Pouvant survenir à tout âge, la leucémie à mastocytes (LMC) est une maladie hématologique qui se caractérise par la prolifération massive et anormale des mastocytes dans la moelle osseuse (présence d'au moins 20 % de mastocytes sur le frottis médullaire). Chez les patients souffrant d'une forme classique de la LMC, on observe également des mastocytes circulants. Cependant, chez un nombre important de patients atteints, la dissémination de blastes leucémiques dans le sang périphérique est très limitée, voire nulle. Lorsque les mastocytes représentent moins de 10 % de tous les leucocytes du sang circulant, on parle de leucémie à mastocytes (LM). La plupart des patients ne présentent pas de lésions cutanées. Chez ceux qui présentent des signes et des symptômes d'envahissement viscéral (dits critères diagnostiques C), la maladie est qualifiée d'aiguë (LMCa). Le pronostic est alors très défavorable en raison du dysfonctionnement de nombreux organes dû à une dissémination massive de mastocytes et/ou à un choc anaphylactique, et la survie moyenne est inférieure à 6 mois. En effet, le dysfonctionnement des organes dû à l'envahissement mastocytaire massif (critères diagnostiques C) et à la libération intense de médiateurs entraîne syncope, flushs récurrents, diarrhée, douleurs et organomégalie. Parmi les critères diagnostiques C figurent notamment : dysfonctionnement de la moelle osseuse, hépatomégalie repérable à la palpation avec altération de la fonction hépatique, ascite et/ou hypertension portale, atteinte squelettique avec d'importantes lésions ostéolytiques et/ou fractures pathologiques, splénomégalie repérable à la palpation avec hypersplénisme et malabsorption avec ascite. On distingue cependant un autre type de LMC, appelé LMC chronique (LMCc), défini par la présence d'au moins 20 % de mastocytes sur le frottis médullaire et par l'absence de critères diagnostiques C. Les mastocytes sur le frottis médullaire de patients en phase chronique semblent lus matures que ceux observés sur le frottis médullaire des patients en phase aiguë. La survie médiane chez les patients atteints d'une LMC chronique est plus élevée que chez ceux atteints d'une LMC aiguë. Lorsque les patients atteints de LMC chronique développent l'un ou plusieurs signes diagnostiques C, une LMC chronique est qualifiée d'aiguë.
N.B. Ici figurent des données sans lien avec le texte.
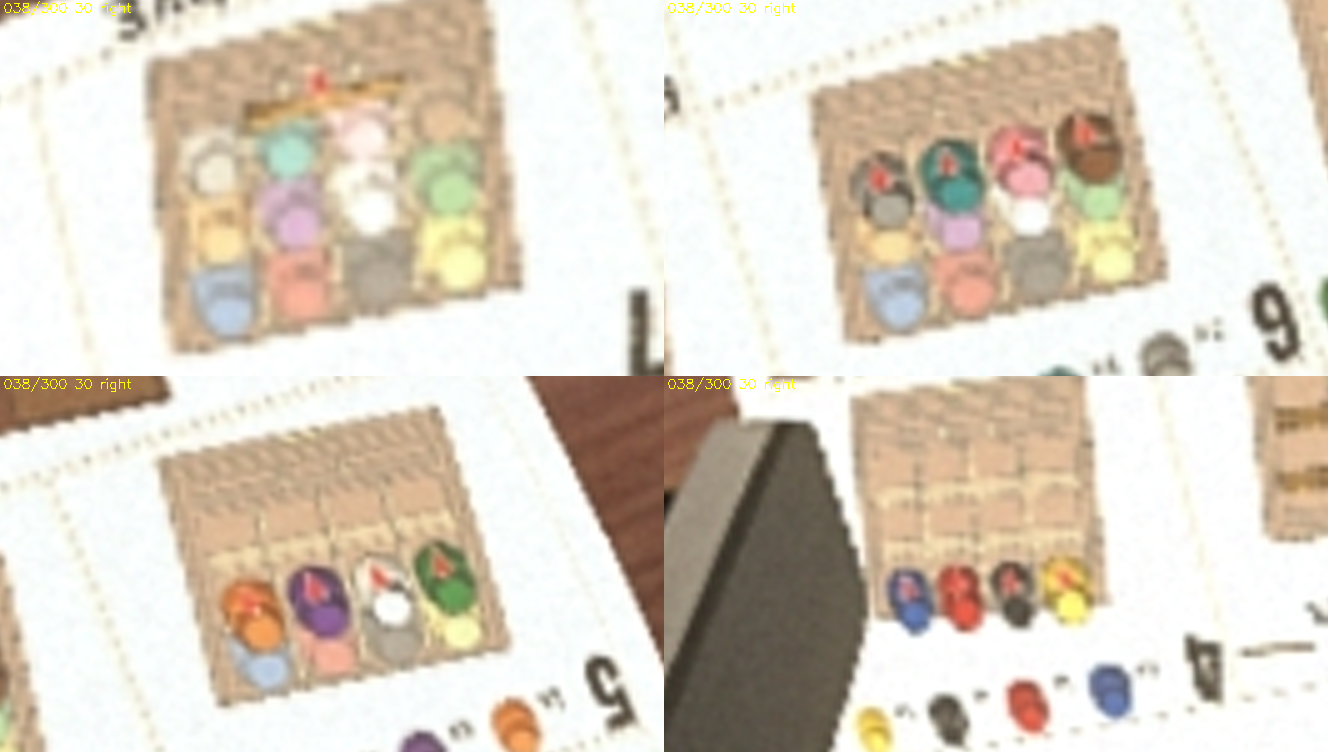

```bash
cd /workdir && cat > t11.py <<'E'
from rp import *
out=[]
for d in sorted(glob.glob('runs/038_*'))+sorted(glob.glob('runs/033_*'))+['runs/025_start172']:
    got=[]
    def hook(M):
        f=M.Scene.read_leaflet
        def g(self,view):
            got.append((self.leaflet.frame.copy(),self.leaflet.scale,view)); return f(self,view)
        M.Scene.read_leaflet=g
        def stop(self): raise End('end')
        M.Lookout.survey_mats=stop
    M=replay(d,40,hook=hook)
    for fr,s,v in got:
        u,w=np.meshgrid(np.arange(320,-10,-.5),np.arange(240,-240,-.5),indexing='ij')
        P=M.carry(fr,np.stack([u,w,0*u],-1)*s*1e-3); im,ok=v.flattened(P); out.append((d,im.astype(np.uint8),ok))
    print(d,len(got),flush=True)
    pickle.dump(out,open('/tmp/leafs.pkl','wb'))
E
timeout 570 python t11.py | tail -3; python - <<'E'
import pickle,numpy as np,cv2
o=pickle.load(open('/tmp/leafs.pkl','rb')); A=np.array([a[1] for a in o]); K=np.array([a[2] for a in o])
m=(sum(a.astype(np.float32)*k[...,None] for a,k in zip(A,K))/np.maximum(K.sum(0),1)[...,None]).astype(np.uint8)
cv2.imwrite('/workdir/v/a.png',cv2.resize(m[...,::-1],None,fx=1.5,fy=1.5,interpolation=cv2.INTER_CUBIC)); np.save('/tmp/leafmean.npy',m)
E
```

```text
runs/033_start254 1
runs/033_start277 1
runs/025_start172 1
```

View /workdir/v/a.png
Dans les quelques cas étudiés, on trouve des mutations activatrices du gène KIT (D816V, D816Y, G820V), en 4q12, dans des mastocytes malins, ainsi que diverses anomalies chromosomiques.
Le diagnostic repose sur l'analyse histologique et cytologique de prélèvements de moelle osseuse. L'examen cytologique révèle la présence de plus de 20 % de mastocytes médullaires. Dans la plupart des cas de leucémie à mastocytes, il s'agit de mastocytes médullaires d'aspect très atypique, immatures avec un noyau bi- ou multilobé ou, parfois, d'aspect morphologique de type blastique. Le nombre de mastocytes anormaux présents dans la plupart des cas dans le sang est supérieur à 10 %. La mesure de la concentration sérique en tryptase (supérieure à 20 ng/mL en cas de LM, avec des valeurs dépassant parfois 1 000 ng/mL), la recherche de mutations de c-kit et le phénotypage des mastocytes médullaires font partie des examens complémentaires.
Le diagnostic différentiel vise à écarter toutes les autres leucémies aiguës et les très rares cas de leucémie à basophiles.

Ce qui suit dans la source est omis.